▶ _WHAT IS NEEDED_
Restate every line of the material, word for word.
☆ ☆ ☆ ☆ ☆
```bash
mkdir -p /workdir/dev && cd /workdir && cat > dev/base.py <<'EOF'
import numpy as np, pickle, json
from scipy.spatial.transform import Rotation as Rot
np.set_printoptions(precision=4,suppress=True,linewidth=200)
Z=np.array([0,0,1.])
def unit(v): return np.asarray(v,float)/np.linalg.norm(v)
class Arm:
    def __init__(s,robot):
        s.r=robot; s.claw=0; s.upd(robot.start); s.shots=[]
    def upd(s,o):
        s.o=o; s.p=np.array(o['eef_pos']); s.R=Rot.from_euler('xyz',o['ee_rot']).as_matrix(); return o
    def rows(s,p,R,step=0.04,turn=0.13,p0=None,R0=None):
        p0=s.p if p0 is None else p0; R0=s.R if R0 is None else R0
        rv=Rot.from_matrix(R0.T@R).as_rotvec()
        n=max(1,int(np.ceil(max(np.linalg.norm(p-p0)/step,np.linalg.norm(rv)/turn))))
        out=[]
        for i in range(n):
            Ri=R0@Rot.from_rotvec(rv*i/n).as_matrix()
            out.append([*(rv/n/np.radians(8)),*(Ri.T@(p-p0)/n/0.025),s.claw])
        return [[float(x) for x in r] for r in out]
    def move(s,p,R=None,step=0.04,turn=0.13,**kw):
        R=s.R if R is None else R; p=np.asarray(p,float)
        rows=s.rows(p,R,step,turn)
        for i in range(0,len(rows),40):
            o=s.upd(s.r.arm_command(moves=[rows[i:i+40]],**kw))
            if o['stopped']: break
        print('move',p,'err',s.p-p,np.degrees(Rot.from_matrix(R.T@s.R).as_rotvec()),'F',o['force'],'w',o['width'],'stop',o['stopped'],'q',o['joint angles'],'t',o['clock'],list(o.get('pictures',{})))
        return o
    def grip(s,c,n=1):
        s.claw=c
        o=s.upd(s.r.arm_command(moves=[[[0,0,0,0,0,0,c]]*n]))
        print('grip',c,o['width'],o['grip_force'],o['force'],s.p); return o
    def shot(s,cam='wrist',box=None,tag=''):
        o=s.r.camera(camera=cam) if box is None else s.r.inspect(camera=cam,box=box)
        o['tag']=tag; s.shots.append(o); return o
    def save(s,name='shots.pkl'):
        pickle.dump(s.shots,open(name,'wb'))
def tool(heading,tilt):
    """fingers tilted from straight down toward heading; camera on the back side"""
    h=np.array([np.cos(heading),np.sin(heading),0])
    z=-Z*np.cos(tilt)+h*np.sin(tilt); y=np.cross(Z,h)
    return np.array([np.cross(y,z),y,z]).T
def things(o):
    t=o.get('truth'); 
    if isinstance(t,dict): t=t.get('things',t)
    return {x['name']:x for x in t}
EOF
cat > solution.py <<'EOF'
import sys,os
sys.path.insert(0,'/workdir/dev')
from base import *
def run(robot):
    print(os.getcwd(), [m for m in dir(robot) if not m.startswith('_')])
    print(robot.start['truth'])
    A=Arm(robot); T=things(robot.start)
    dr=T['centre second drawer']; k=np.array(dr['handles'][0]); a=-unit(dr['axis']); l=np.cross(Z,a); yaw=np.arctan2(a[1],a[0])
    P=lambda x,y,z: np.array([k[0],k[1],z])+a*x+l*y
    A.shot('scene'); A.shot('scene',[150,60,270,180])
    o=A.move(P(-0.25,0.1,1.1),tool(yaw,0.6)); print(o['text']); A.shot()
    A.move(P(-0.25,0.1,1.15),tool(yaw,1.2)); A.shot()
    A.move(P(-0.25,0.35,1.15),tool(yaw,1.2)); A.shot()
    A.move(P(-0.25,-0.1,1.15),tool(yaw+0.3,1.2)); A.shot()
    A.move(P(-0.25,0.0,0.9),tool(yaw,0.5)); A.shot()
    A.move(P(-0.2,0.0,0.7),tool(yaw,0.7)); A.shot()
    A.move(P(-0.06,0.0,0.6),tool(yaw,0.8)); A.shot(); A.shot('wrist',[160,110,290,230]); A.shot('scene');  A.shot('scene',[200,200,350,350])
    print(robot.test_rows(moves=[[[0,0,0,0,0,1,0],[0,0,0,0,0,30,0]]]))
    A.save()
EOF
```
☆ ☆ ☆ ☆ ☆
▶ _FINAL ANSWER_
```bash
mkdir -p /workdir/dev && cd /workdir && cat > dev/base.py <<'EOF'
import numpy as np, pickle, json
from scipy.spatial.transform import Rotation as Rot
np.set_printoptions(precision=4,suppress=True,linewidth=200)
Z=np.array([0,0,1.])
def unit(v): return np.asarray(v,float)/np.linalg.norm(v)
class Arm:
    def __init__(s,robot):
        s.r=robot; s.claw=0; s.upd(robot.start); s.shots=[]
    def upd(s,o):
        s.o=o; s.p=np.array(o['eef_pos']); s.R=Rot.from_euler('xyz',o['ee_rot']).as_matrix(); return o
    def rows(s,p,R,step=0.04,turn=0.13,p0=None,R0=None):
        p0=s.p if p0 is None else p0; R0=s.R if R0 is None else R0
        rv=Rot.from_matrix(R0.T@R).as_rotvec()
        n=max(1,int(np.ceil(max(np.linalg.norm(p-p0)/step,np.linalg.norm(rv)/turn))))
        out=[]
        for i in range(n):
            Ri=R0@Rot.from_rotvec(rv*i/n).as_matrix()
            out.append([*(rv/n/np.radians(8)),*(Ri.T@(p-p0)/n/0.025),s.claw])
        return [[float(x) for x in r] for r in out]
    def move(s,p,R=None,step=0.04,turn=0.13,**kw):
        R=s.R if R is None else R; p=np.asarray(p,float)
        rows=s.rows(p,R,step,turn)
        for i in range(0,len(rows),40):
            o=s.upd(s.r.arm_command(moves=[rows[i:i+40]],**kw))
            if o['stopped']: break
        print('move',p,'err',s.p-p,np.degrees(Rot.from_matrix(R.T@s.R).as_rotvec()),'F',o['force'],'w',o['width'],'stop',o['stopped'],'q',o['joint angles'],'t',o['clock'],list(o.get('pictures',{})))
        return o
    def grip(s,c,n=1):
        s.claw=c
        o=s.upd(s.r.arm_command(moves=[[[0,0,0,0,0,0,c]]*n]))
        print('grip',c,o['width'],o['grip_force'],o['force'],s.p); return o
    def shot(s,cam='wrist',box=None,tag=''):
        o=s.r.camera(camera=cam) if box is None else s.r.inspect(camera=cam,box=box)
        o['tag']=tag; s.shots.append(o); return o
    def save(s,name='shots.pkl'):
        pickle.dump(s.shots,open(name,'wb'))
def tool(heading,tilt):
    """fingers tilted from straight down toward heading; camera on the back side"""
    h=np.array([np.cos(heading),np.sin(heading),0])
    z=-Z*np.cos(tilt)+h*np.sin(tilt); y=np.cross(Z,h)
    return np.array([np.cross(y,z),y,z]).T
def things(o):
    t=o.get('truth'); 
    if isinstance(t,dict): t=t.get('things',t)
    return {x['name']:x for x in t}
EOF
cat > solution.py <<'EOF'
import sys,os
sys.path.insert(0,'/workdir/dev')
from base import *
def run(robot):
    print(os.getcwd(), [m for m in dir(robot) if not m.startswith('_')])
    print(robot.start['truth'])
    A=Arm(robot); T=things(robot.start)
    dr=T['centre second drawer']; k=np.array(dr['handles'][0]); a=-unit(dr['axis']); l=np.cross(Z,a); yaw=np.arctan2(a[1],a[0])
    P=lambda x,y,z: np.array([k[0],k[1],z])+a*x+l*y
    A.shot('scene'); A.shot('scene',[150,60,270,180])
    o=A.move(P(-0.25,0.1,1.1),tool(yaw,0.6)); print(o['text']); A.shot()
    A.move(P(-0.25,0.1,1.15),tool(yaw,1.2)); A.shot()
    A.move(P(-0.25,0.35,1.15),tool(yaw,1.2)); A.shot()
    A.move(P(-0.25,-0.1,1.15),tool(yaw+0.3,1.2)); A.shot()
    A.move(P(-0.25,0.0,0.9),tool(yaw,0.5)); A.shot()
    A.move(P(-0.2,0.0,0.7),tool(yaw,0.7)); A.shot()
    A.move(P(-0.06,0.0,0.6),tool(yaw,0.8)); A.shot(); A.shot('wrist',[160,110,290,230]); A.shot('scene');  A.shot('scene',[200,200,350,350])
    print(robot.test_rows(moves=[[[0,0,0,0,0,1,0],[0,0,0,0,0,30,0]]]))
    A.save()
EOF
```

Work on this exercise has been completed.